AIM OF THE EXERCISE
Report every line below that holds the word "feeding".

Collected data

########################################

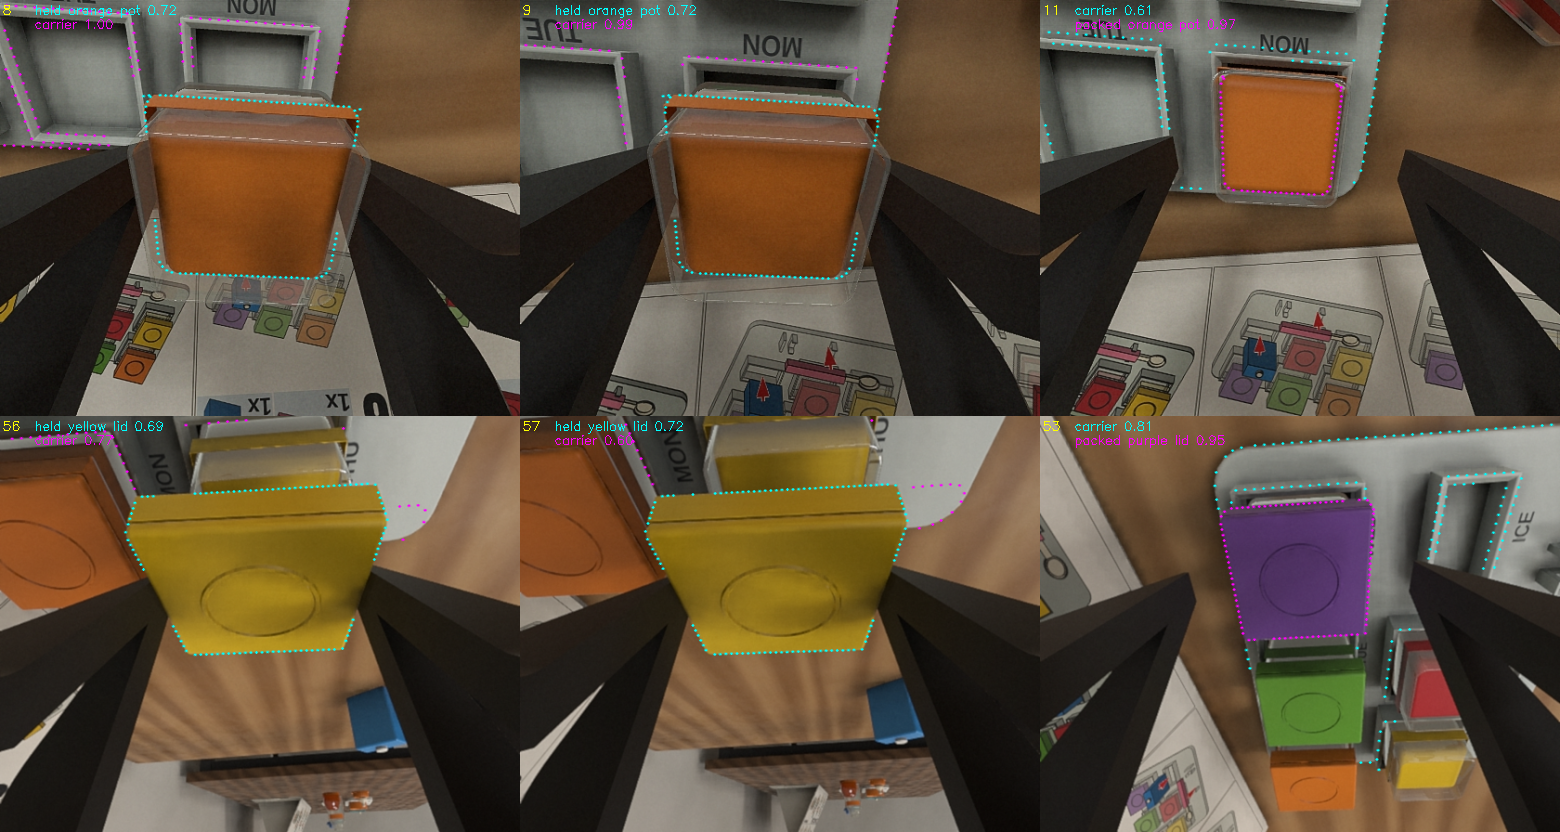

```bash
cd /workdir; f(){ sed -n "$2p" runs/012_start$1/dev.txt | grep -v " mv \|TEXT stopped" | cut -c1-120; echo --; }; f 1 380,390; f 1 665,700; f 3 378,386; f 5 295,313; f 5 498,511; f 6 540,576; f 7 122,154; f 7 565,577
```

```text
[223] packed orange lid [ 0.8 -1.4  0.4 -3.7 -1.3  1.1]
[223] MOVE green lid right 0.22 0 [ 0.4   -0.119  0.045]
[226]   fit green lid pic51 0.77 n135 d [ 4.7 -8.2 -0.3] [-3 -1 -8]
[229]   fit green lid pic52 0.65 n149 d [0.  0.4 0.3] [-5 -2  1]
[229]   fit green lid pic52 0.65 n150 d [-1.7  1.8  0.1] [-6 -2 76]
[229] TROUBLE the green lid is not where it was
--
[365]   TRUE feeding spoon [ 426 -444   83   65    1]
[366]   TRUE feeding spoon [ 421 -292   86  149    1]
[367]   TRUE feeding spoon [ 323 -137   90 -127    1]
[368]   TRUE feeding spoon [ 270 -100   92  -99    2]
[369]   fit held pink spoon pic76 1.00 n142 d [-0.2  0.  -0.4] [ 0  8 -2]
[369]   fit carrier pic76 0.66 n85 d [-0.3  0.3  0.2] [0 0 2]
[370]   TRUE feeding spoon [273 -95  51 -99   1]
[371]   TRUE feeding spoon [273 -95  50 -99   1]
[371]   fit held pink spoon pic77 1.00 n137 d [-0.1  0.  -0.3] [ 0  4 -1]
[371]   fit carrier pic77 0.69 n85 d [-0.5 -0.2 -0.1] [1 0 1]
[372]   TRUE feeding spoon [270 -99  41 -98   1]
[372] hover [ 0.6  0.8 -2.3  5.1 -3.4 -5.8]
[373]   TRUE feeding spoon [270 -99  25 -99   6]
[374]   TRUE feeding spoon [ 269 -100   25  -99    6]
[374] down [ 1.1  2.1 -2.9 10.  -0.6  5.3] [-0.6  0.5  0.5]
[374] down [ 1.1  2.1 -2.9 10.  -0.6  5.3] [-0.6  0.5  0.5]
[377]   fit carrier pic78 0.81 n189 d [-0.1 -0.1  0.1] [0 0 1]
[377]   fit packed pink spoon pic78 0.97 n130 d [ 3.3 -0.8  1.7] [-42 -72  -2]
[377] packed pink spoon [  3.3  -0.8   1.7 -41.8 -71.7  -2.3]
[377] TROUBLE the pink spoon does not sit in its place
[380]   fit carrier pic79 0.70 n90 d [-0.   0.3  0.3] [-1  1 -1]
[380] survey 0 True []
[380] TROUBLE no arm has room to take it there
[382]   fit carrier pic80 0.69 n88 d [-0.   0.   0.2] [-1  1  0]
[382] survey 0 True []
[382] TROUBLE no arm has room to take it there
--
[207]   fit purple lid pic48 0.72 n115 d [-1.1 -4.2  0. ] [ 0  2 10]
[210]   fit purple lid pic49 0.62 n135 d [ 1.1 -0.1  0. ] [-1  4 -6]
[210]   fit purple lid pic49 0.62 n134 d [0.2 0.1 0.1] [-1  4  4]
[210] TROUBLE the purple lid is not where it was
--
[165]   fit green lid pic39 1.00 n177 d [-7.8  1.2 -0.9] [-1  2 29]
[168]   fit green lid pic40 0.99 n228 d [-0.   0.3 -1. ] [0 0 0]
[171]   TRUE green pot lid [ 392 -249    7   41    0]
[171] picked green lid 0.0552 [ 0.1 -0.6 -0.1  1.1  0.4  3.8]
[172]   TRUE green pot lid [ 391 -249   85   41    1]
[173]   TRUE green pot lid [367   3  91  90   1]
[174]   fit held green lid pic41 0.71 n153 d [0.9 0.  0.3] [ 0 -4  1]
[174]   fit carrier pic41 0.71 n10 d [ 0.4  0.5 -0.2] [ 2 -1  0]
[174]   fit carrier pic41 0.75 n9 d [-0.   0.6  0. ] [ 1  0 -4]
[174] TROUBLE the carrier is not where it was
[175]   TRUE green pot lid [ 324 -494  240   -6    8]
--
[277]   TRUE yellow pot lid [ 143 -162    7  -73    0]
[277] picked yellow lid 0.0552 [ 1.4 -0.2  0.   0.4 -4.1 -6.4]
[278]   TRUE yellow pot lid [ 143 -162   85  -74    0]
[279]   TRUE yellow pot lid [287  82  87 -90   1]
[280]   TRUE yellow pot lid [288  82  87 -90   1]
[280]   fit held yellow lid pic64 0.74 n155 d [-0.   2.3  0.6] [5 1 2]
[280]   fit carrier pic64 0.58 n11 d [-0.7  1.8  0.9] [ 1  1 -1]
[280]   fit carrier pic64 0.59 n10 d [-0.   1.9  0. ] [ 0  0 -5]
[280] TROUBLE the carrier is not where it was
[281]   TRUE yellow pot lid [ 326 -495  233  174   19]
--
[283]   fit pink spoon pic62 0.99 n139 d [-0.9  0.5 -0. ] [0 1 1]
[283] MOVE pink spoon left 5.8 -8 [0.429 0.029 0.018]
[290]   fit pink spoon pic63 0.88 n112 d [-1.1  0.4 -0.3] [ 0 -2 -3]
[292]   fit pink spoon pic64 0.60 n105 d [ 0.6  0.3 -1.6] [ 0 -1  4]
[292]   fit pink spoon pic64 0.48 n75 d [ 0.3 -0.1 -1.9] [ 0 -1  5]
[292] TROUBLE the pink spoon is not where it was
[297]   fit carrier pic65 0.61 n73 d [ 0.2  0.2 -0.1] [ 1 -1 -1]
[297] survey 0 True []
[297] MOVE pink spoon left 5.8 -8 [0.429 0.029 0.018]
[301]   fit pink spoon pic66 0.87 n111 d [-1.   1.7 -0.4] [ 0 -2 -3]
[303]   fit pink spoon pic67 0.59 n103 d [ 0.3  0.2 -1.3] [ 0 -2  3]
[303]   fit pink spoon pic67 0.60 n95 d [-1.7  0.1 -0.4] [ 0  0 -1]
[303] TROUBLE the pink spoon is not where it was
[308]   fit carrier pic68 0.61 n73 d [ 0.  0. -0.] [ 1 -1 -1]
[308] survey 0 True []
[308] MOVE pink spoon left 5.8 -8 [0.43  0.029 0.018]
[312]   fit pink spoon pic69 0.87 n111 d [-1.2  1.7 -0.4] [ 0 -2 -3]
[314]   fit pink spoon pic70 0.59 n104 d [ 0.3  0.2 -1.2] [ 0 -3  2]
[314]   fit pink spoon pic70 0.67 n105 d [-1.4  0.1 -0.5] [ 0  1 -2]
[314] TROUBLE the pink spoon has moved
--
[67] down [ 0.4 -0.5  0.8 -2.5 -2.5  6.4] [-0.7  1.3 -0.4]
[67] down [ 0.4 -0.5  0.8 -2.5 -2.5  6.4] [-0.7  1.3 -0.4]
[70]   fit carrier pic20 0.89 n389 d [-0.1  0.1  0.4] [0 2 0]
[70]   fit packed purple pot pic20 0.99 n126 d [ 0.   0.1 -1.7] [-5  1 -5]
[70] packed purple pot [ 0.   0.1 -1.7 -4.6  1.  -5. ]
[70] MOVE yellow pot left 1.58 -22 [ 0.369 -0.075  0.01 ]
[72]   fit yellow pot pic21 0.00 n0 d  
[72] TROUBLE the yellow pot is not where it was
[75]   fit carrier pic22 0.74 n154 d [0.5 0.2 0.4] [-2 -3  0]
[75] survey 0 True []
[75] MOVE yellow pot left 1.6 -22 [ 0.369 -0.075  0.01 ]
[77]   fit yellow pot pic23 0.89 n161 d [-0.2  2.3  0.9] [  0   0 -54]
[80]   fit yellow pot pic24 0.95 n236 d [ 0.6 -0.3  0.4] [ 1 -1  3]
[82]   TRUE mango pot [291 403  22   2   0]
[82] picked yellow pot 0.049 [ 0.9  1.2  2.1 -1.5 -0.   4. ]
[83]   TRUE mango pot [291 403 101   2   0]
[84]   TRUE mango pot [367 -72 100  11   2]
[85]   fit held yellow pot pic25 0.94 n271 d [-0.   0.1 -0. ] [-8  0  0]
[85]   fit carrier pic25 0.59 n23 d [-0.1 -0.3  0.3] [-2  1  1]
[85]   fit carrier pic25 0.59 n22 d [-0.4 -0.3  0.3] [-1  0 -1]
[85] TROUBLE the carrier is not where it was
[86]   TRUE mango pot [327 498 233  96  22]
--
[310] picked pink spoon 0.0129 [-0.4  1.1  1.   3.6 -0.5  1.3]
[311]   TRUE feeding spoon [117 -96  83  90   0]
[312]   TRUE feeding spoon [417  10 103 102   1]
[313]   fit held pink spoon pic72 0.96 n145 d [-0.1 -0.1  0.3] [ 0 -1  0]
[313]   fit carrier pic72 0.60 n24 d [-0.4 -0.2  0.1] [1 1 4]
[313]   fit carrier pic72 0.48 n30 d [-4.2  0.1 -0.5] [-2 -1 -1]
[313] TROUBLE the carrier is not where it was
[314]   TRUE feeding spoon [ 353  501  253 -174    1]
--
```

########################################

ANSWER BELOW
[365]   TRUE feeding spoon [ 426 -444   83   65    1]
[366]   TRUE feeding spoon [ 421 -292   86  149    1]
[367]   TRUE feeding spoon [ 323 -137   90 -127    1]
[368]   TRUE feeding spoon [ 270 -100   92  -99    2]
[370]   TRUE feeding spoon [273 -95  51 -99   1]
[371]   TRUE feeding spoon [273 -95  50 -99   1]
[372]   TRUE feeding spoon [270 -99  41 -98   1]
[373]   TRUE feeding spoon [270 -99  25 -99   6]
[374]   TRUE feeding spoon [ 269 -100   25  -99    6]
[311]   TRUE feeding spoon [117 -96  83  90   0]
[312]   TRUE feeding spoon [417  10 103 102   1]
[314]   TRUE feeding spoon [ 353  501  253 -174    1]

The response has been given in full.